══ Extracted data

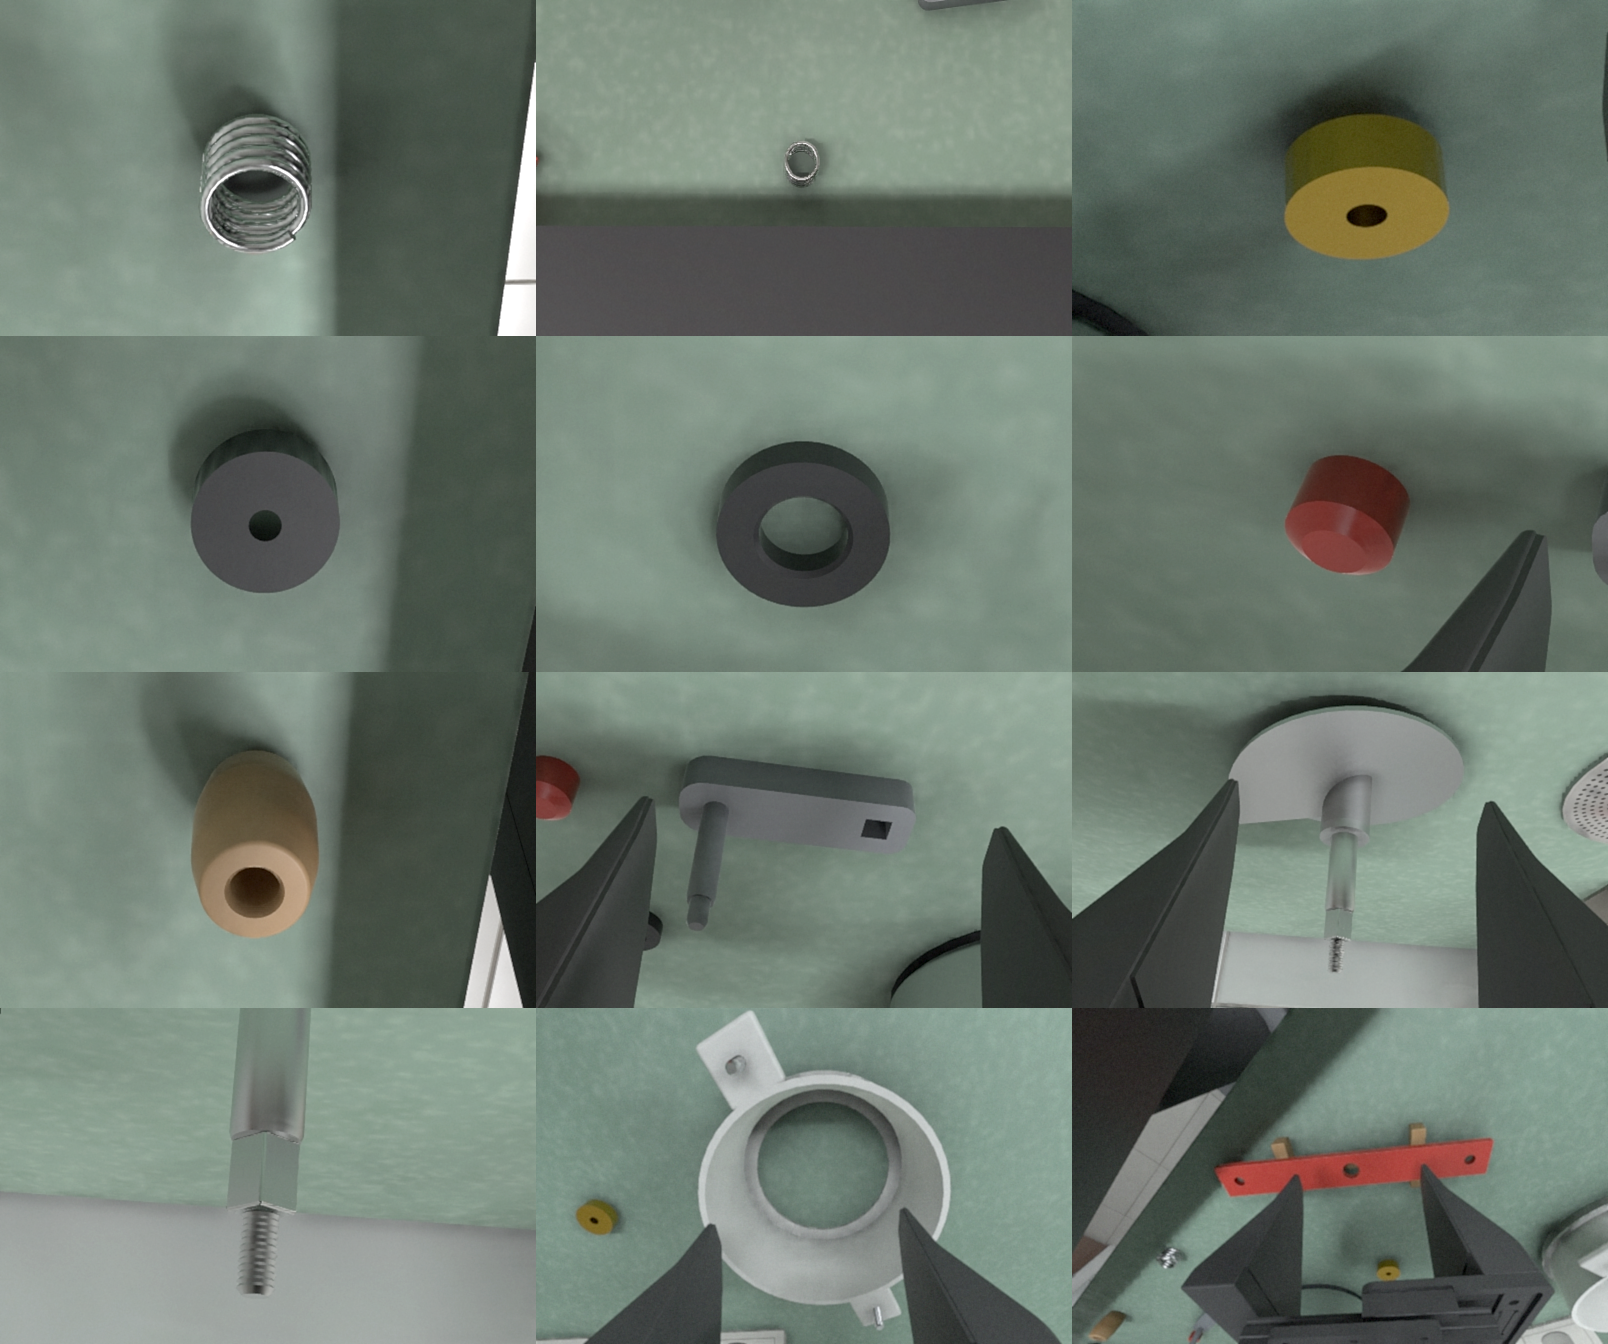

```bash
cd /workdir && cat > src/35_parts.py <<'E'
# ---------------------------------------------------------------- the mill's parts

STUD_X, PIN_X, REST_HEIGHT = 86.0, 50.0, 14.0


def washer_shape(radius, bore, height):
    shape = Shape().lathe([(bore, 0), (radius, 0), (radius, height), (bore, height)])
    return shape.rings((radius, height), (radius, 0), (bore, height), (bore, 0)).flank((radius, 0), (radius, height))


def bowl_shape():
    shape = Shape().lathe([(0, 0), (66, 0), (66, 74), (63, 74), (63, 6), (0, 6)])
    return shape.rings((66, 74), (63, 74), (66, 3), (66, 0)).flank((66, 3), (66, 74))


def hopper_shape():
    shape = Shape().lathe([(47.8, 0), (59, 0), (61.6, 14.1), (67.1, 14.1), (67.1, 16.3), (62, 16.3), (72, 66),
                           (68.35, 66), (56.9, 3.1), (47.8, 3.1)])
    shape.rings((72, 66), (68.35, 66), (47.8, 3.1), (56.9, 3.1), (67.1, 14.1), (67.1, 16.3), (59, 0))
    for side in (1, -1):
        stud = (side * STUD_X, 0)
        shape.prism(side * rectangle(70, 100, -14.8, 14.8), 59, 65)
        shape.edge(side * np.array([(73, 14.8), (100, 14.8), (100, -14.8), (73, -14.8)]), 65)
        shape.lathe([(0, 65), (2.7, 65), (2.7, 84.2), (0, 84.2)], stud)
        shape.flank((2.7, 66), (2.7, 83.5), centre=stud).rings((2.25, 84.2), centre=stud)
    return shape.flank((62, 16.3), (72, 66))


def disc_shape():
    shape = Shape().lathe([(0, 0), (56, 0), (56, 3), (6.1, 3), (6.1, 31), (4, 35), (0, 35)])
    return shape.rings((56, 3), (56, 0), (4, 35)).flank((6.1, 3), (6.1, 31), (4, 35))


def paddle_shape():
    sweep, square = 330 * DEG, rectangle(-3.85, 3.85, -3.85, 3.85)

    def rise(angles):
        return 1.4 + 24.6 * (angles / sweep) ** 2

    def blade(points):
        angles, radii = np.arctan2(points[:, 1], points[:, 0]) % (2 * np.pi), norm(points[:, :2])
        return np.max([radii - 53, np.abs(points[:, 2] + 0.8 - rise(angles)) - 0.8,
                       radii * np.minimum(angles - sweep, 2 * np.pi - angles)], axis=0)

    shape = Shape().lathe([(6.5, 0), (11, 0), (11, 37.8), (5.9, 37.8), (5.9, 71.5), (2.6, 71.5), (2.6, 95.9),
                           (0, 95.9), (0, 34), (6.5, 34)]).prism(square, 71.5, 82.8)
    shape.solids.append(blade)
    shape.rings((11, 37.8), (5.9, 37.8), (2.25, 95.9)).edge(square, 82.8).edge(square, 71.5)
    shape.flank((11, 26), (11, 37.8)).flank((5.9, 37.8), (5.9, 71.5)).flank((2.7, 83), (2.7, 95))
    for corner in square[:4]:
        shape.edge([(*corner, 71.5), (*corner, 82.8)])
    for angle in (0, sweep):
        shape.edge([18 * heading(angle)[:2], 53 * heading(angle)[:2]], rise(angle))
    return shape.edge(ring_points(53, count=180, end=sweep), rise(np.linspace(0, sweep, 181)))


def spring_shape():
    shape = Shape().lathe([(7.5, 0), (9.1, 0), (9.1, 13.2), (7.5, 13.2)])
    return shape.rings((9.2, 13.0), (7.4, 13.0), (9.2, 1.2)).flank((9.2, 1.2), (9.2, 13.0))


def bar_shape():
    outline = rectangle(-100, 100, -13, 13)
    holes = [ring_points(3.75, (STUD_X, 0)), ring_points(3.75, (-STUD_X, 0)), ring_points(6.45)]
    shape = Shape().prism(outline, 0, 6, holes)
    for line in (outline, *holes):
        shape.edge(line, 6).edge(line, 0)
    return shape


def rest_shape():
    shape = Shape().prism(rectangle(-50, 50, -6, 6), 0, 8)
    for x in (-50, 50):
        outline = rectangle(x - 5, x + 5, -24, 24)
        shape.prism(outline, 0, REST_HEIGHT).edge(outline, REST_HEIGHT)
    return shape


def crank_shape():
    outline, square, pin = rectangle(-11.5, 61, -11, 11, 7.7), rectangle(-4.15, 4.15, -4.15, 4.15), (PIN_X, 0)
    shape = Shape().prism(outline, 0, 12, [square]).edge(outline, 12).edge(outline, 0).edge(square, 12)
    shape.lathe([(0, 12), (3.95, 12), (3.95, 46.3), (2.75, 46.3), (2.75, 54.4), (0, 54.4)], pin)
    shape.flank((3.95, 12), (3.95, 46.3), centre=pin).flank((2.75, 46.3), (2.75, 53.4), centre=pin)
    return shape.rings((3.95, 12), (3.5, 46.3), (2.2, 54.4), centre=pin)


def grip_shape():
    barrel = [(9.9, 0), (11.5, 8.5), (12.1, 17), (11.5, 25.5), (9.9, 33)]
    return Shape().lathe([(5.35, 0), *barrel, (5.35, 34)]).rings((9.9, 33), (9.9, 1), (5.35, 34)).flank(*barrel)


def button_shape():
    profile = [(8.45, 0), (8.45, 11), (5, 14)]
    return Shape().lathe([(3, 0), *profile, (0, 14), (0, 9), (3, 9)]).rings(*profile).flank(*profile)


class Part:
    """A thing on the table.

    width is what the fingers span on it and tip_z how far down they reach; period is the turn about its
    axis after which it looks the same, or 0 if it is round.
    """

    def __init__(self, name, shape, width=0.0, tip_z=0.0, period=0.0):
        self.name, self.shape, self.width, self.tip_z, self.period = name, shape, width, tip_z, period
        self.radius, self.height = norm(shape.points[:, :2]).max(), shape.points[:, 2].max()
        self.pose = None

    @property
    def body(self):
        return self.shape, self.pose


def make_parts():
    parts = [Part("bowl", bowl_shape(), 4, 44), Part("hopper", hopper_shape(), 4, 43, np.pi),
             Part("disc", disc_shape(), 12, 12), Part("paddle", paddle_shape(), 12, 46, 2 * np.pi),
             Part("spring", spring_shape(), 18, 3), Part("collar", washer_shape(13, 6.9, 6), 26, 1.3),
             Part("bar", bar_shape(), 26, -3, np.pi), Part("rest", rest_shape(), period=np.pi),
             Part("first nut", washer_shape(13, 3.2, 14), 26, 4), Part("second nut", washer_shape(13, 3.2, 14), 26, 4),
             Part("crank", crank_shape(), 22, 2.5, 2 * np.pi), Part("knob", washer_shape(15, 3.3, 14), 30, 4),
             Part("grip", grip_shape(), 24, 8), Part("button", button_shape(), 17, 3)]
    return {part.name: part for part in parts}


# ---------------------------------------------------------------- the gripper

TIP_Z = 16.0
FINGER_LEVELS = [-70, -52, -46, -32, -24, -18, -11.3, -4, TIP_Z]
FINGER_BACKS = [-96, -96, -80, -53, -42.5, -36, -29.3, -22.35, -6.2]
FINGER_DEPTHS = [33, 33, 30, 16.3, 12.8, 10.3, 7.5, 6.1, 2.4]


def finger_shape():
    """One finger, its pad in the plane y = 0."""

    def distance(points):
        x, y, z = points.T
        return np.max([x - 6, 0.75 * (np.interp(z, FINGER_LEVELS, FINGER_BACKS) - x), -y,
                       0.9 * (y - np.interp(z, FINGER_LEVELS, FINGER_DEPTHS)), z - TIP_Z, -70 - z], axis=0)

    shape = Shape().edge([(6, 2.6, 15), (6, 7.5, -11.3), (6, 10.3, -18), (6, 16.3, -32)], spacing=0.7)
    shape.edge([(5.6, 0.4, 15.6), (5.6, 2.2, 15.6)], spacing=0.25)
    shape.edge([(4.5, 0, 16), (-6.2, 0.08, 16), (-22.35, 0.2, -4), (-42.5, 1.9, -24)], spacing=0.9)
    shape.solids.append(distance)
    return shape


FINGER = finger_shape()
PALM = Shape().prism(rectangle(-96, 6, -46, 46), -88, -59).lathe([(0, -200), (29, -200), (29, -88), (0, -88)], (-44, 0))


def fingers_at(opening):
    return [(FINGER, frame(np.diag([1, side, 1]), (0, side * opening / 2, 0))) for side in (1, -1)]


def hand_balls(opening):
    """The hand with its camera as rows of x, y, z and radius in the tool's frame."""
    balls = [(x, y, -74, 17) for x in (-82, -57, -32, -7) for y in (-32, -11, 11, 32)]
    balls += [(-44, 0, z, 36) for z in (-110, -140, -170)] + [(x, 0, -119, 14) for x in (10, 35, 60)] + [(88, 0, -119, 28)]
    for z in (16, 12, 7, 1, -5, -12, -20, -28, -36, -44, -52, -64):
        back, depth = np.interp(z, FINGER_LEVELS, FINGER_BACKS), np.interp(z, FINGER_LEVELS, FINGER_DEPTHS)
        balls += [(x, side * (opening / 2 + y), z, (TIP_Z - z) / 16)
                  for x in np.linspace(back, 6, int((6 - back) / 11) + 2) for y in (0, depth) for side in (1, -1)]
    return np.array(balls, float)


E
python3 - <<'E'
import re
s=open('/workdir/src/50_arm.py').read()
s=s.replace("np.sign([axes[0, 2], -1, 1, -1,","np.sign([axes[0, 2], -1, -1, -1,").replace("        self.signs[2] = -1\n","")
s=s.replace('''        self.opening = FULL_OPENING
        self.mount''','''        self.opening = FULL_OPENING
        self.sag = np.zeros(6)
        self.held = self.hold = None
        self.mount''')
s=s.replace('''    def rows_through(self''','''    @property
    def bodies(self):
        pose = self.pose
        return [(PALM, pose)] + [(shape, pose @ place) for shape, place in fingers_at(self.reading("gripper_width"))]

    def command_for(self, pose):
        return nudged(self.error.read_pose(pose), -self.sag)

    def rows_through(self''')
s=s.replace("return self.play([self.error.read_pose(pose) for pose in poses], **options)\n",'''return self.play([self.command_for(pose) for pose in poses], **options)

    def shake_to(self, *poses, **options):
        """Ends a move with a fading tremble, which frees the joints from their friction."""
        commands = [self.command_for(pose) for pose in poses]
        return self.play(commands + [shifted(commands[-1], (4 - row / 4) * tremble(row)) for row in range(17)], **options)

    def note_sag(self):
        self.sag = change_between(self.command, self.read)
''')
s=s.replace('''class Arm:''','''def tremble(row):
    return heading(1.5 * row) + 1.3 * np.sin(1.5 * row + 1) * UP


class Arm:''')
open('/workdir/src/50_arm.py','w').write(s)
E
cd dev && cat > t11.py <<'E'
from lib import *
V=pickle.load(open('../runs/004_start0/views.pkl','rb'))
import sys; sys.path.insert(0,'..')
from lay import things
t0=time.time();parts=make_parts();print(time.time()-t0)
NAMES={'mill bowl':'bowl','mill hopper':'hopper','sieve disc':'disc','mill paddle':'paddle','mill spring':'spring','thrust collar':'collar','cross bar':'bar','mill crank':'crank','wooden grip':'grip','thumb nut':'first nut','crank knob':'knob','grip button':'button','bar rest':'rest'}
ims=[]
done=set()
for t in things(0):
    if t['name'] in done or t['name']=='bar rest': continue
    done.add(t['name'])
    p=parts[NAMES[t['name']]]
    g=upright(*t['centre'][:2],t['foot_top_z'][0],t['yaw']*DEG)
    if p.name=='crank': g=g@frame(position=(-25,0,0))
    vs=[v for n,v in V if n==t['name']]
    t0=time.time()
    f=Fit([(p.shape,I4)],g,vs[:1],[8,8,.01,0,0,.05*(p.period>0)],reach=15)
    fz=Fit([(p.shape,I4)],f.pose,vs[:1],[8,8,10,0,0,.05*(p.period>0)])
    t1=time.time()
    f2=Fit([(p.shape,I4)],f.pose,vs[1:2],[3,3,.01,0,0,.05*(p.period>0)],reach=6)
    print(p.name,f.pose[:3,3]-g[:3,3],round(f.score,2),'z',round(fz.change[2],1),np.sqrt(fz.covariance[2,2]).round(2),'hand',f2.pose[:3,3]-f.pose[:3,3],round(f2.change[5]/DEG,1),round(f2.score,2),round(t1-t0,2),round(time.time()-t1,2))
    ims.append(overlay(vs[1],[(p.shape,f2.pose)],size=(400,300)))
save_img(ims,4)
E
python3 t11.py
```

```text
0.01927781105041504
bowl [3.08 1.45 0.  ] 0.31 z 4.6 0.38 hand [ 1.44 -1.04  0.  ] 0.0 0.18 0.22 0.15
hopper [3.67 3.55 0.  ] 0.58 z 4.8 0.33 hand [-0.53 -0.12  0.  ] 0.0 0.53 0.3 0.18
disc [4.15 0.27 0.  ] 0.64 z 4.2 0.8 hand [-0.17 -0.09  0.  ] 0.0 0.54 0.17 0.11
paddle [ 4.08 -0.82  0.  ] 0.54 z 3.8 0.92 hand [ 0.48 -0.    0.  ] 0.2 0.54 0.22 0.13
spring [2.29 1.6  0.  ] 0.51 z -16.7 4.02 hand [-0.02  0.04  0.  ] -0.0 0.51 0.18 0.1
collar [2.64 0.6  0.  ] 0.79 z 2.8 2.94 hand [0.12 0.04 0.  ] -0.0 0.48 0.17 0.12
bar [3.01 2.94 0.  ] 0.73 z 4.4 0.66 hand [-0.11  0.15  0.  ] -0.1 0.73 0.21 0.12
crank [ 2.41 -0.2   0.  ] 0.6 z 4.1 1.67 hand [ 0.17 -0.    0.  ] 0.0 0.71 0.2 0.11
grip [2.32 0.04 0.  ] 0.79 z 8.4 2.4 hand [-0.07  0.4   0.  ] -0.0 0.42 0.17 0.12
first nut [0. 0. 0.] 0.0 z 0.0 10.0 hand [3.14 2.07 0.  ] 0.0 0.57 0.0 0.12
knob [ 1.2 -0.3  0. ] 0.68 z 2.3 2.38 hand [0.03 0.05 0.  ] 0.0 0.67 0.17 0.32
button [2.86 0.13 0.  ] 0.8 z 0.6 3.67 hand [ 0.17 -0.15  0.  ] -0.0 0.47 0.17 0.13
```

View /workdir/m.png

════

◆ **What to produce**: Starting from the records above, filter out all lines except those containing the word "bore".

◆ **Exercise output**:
def washer_shape(radius, bore, height):
    shape = Shape().lathe([(bore, 0), (radius, 0), (radius, height), (bore, height)])
    return shape.rings((radius, height), (radius, 0), (bore, height), (bore, 0)).flank((radius, 0), (radius, height))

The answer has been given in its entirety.